= Peter de Jager =

Computer engineer

Peter de Jager (born 1955) is a South African-born Canadian computer engineer, best known for his Y2K early 1990s outcry warning; he is the namesake of the de Jager Year 2000 index, which began trading on the American Stock Exchange in 1997.

De Jager co-authored Countdown Y2K: Business Survival Planning for the Year 2000, and periodically writes for Canada's Municipal World magazine, focusing on change management.

==Y2K==
In a 2023 documentary, De Jager said: "In 1977, I started as an operator with IBM. First day on the job, I noticed that our systems were using two-digit years.
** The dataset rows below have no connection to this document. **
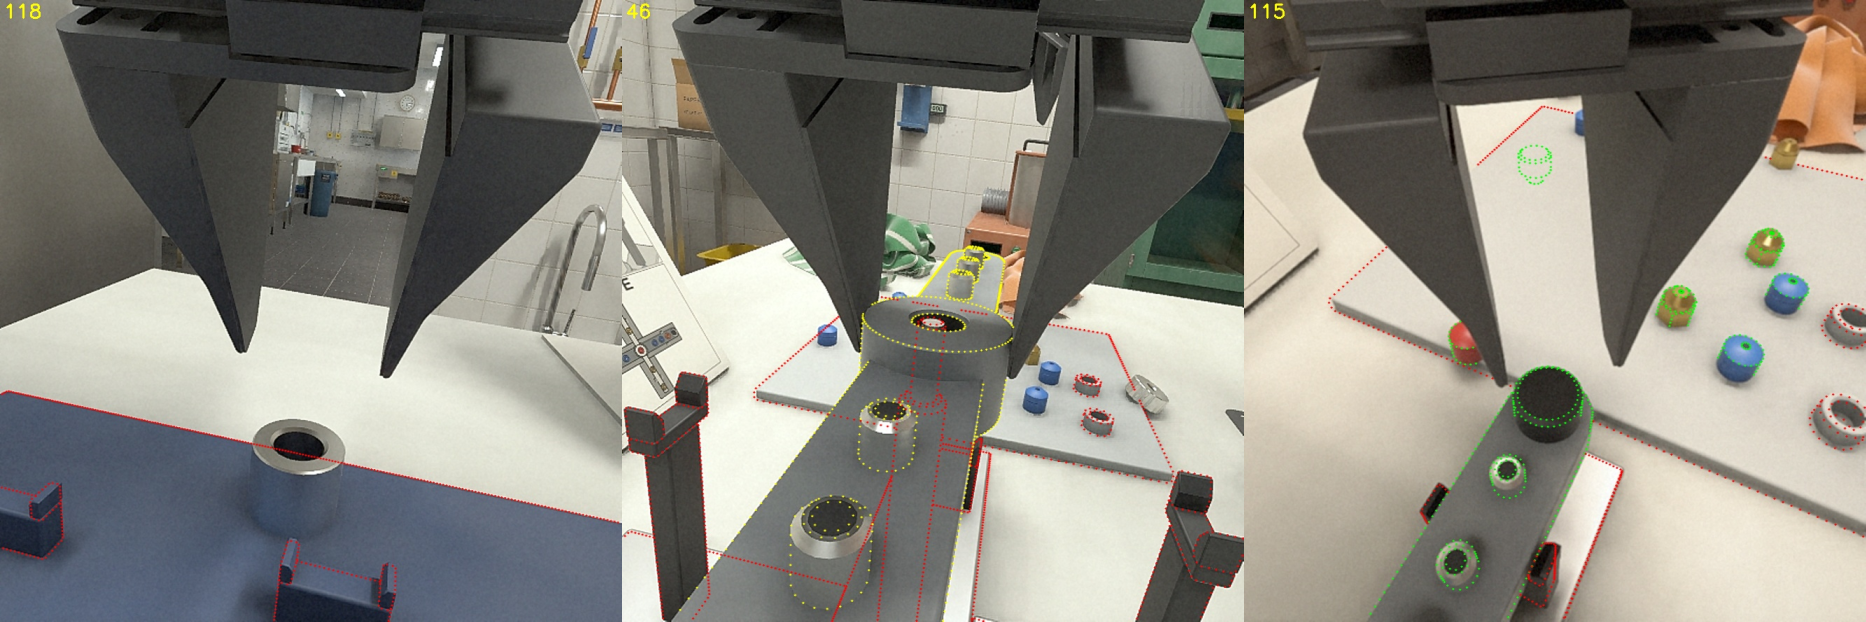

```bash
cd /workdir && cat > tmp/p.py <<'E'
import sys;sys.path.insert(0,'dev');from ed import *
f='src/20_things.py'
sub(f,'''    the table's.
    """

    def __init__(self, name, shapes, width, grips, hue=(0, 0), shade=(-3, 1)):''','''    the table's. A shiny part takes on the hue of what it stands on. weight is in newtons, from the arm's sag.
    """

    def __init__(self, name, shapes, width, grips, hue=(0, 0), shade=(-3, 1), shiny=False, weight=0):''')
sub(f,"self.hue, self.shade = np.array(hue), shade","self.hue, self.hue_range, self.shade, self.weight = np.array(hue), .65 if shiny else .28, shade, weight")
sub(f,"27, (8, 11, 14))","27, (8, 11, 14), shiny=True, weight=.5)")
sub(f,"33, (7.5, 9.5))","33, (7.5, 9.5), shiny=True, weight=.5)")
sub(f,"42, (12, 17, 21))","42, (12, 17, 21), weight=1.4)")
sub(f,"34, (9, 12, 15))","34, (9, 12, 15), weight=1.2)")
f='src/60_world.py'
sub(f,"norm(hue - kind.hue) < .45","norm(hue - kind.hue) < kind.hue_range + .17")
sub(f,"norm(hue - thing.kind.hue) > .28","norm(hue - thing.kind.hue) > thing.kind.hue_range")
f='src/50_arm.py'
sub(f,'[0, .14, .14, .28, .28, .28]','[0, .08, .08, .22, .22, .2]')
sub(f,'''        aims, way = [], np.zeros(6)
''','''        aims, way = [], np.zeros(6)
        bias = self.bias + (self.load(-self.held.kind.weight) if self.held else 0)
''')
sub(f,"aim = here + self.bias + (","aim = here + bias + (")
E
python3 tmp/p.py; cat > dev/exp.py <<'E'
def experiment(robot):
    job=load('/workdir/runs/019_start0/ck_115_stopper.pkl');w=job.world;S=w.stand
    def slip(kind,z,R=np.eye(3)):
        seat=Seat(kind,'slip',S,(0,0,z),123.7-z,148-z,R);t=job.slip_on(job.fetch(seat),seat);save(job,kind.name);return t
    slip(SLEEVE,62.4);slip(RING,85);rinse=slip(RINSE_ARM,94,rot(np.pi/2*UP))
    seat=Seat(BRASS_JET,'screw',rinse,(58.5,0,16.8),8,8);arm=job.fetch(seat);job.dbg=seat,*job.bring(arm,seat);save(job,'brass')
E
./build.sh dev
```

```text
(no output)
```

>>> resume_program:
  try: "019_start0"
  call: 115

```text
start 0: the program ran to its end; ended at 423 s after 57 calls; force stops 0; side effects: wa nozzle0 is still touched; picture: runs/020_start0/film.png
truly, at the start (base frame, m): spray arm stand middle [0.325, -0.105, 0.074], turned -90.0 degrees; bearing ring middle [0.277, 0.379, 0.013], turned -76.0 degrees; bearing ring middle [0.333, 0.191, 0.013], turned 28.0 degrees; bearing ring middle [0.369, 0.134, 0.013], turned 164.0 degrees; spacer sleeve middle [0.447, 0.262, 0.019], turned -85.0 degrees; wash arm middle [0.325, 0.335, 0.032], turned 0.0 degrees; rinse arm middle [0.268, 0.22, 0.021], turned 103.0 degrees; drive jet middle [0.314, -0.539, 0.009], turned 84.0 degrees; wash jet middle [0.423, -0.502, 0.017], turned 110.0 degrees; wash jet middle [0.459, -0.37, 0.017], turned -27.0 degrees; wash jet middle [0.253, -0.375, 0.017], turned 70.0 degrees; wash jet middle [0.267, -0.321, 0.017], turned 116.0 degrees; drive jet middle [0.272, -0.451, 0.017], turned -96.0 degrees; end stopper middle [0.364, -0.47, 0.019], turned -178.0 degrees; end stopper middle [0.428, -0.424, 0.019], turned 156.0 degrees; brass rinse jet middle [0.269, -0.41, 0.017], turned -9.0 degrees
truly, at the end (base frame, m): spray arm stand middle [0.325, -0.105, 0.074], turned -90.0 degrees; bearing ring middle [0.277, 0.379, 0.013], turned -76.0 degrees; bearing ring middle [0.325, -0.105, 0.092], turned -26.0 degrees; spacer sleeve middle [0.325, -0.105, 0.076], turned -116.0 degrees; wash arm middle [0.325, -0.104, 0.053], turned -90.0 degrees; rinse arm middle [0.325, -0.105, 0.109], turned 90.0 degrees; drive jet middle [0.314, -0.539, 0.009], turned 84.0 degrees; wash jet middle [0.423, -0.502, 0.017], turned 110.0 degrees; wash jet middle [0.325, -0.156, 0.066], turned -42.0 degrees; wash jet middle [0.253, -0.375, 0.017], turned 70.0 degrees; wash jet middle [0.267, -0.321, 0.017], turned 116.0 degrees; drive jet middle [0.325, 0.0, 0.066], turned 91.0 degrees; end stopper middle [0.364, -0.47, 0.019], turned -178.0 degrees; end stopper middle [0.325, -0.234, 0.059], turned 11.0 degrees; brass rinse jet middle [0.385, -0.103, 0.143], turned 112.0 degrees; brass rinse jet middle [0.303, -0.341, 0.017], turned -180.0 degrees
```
When I brought it up to management, management said, 'Don't worry about it, it isn't going to happen for another 23 years so relax.' I did."

In 1993, de Jager wrote "Doomsday 2000", a three-page article about the effects of simple date calculations, and testified before the US Congress and the Canadian parliament in 1996. His initial estimate of the cost of fixing Y2K was "between $50 billion and $70 billion", which was subsequently reported to have been too low: Numbers like "only" $200 billion to over $300 billion proved more correct (for world-wide expenditures), with $120 billion by USA firms.

De Jager registered and built www.year2000.com, a website he later sold.

Part of his "we don't know in advance what will fail, ... so we have to fix everything" message was quoted by The New York Times in the summer of 1998, which listed examples of cascading effects on "smoke alarms, lighting systems and even thermostats in individual apartments." Fears of elevators that would go up and not come down were reported.

Although de Jager was quoted as not owning "a single share of any year-2000 stock" and that he "never mentioned a vendor from the stage" his year2000.com website had "a list of Y2K consultants and experts;" Forbes magazine wrote that he "makes money selling advertising on his Y2K web site."

In 2009, the Lifeboat Foundation presented de Jager with its Guardian Award, with this citation: "The 2009 Lifeboat Foundation Guardian Award has been given to Peter de Jager on the tenth anniversary of Y2K which he helped avert. This award is in recognition of his 1993 warning which alerted the world to the potential disaster that might have occurred on January 1, 2000 and his efforts in the following years to create global awareness of the problem, and the possible solutions. His presentations, articles, and more than 2,000 media interviews contributed significantly to the world’s mobilization to avoid that fate."

==Personal life==
De Jager was born in South Africa in 1955. He and his wife, Antoinette, have two sons.